SCIENCE ET SECRET : COMMENT PRIMER UNE THÈSE CONFIDENTIELLE

Les prix Amiral Daveluy et de l’Académie de Marine montrent qu’on peut concilier protection du secret et mise en avant des travaux : des exemples à suivre !


Fin 2019, j’ai soutenu ma thèse à l’École des Mines de Paris, et il me vint l’idée saugrenue de vouloir candidater à des prix de thèse, alors que mes travaux sont protégés par une clause de confidentialité Spécial France de 60 ans… Ma thèse a porté sur l’amélioration et la compréhension d’un acier utilisé dans la propulsion nucléaire et s’intitule « Recristallisation et propriétés mécaniques d’un acier inoxydable austénitique stabilisé au niobium ».

J’épluche alors les listes de sociétés savantes du domaine : le prix Jean Bourgeois de la Société française d’énergie nucléaire, le prix Amiral Daveluy de la Marine, le prix de la société française de métallurgie, le prix ESOPE de l’AFIAP, le prix Guillaumat sur le nucléaire de défense, le prix de thèse de l’Académie de Marine et enfin bien sûr le prix de thèse de la DGA. J’évite évidemment les prix internationaux comme le Young Academic Steel Award… J’apprends, avec étonnement, que le prix de thèse DGA ne peut pas récompenser les IA en formation par la recherche !

Certains prix ne nécessitent pas l’envoi du manuscrit et je peux donc candidater à l’aide de résumés, mais certains demandent légitimement à lire le travail complet. Fort heureusement, l’Académie de Marine et le jury du prix Amiral Daveluy présentent toutes les qualités requises pour étudier un manuscrit protégé et c’est avec grand plaisir que j’ai obtenu, en 2020, ces deux prix de thèse. 

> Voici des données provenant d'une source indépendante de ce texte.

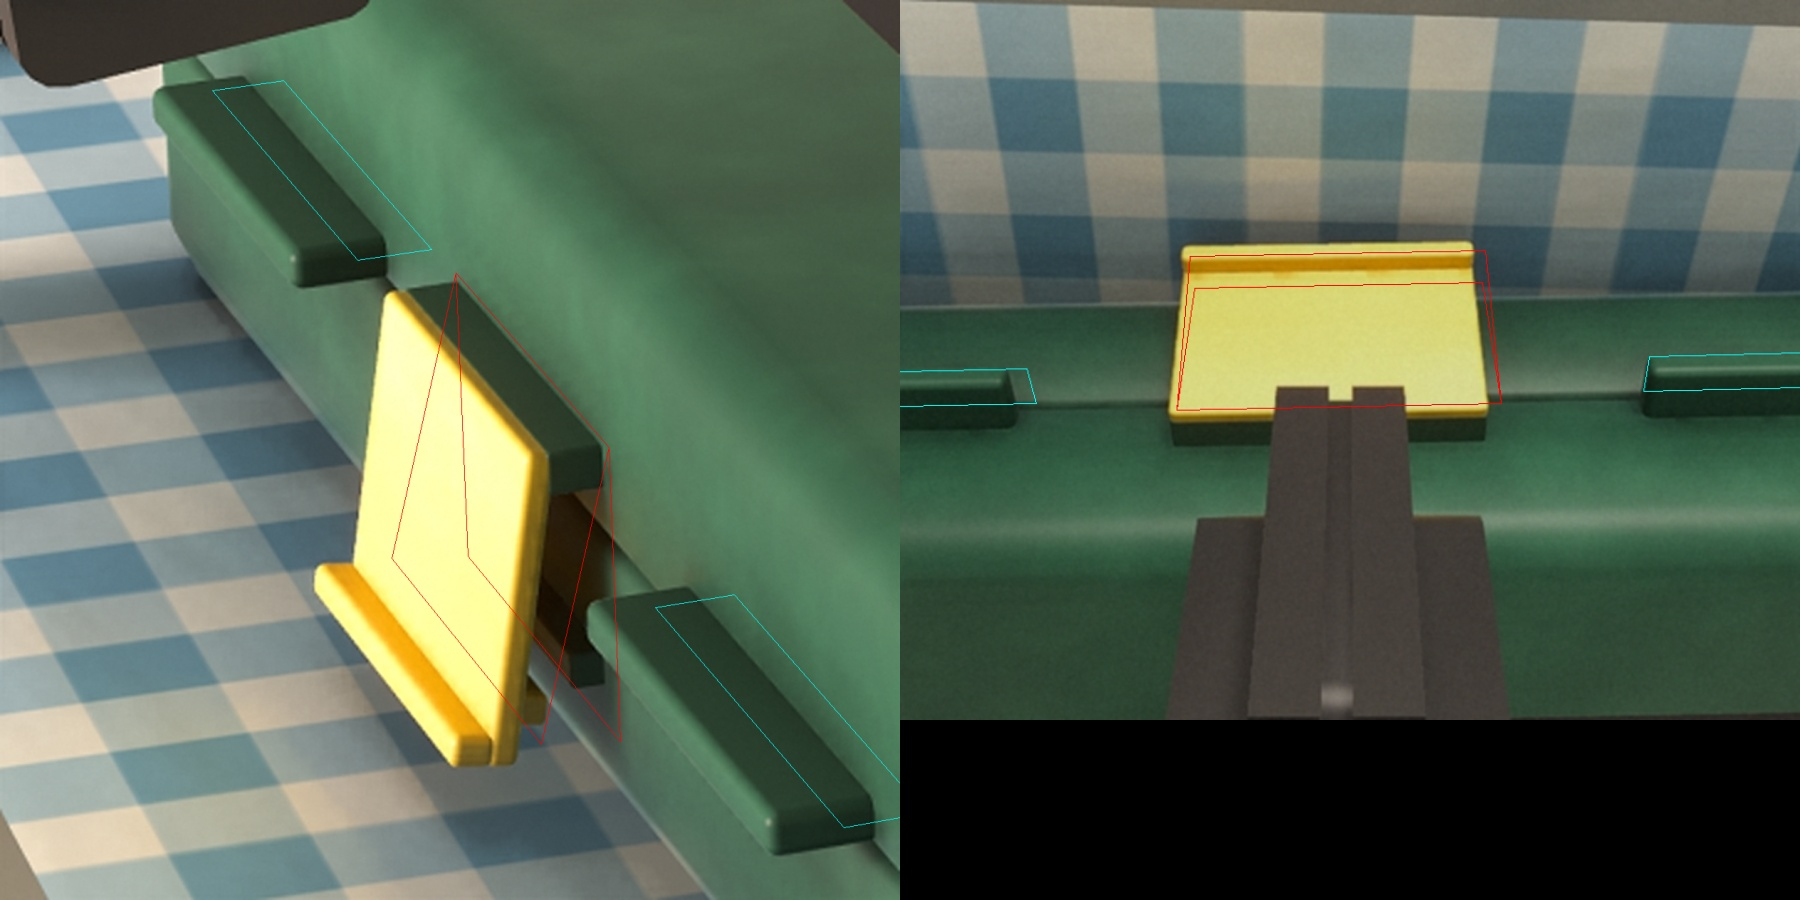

Le prix Amiral Daveluy (un pionnier des sous-marins), créé par le chef d’État-major de la Marine, est « destiné à susciter, encourager et promouvoir des travaux de recherche et de réflexion faisant progresser les connaissances dans les domaines maritimes et navals ». Il comporte une section « sciences humaines » et une section « sciences de l’ingénieur ». Le CESM (Centre d’Études stratégiques de la Marine) en assure le jury. Malheureusement, la pandémie du Covid-19 a empêché la tenue d’une cérémonie de remise mais le principal reste à mes yeux que les experts de la Marine aient reconnu l’importance de sujets techniques comme la métallurgie dans la réussite des programmes d’armement navals. 

L’Académie de Marine décerne deux prix de thèse, l’un en « sciences humaines et sociales » et l’autre en « sciences exactes et/ou expérimentales ». C’est donc entre les ouvrages de photographies du monde maritime et les récits d’Histoire militaire que ma thèse au titre barbare a été primée. La séance solennelle de l’Académie a eu lieu le 9 juin 2021, sous la présidence de Didier Decoin, de l’Académie de Marine et président de l’Académie Goncourt. 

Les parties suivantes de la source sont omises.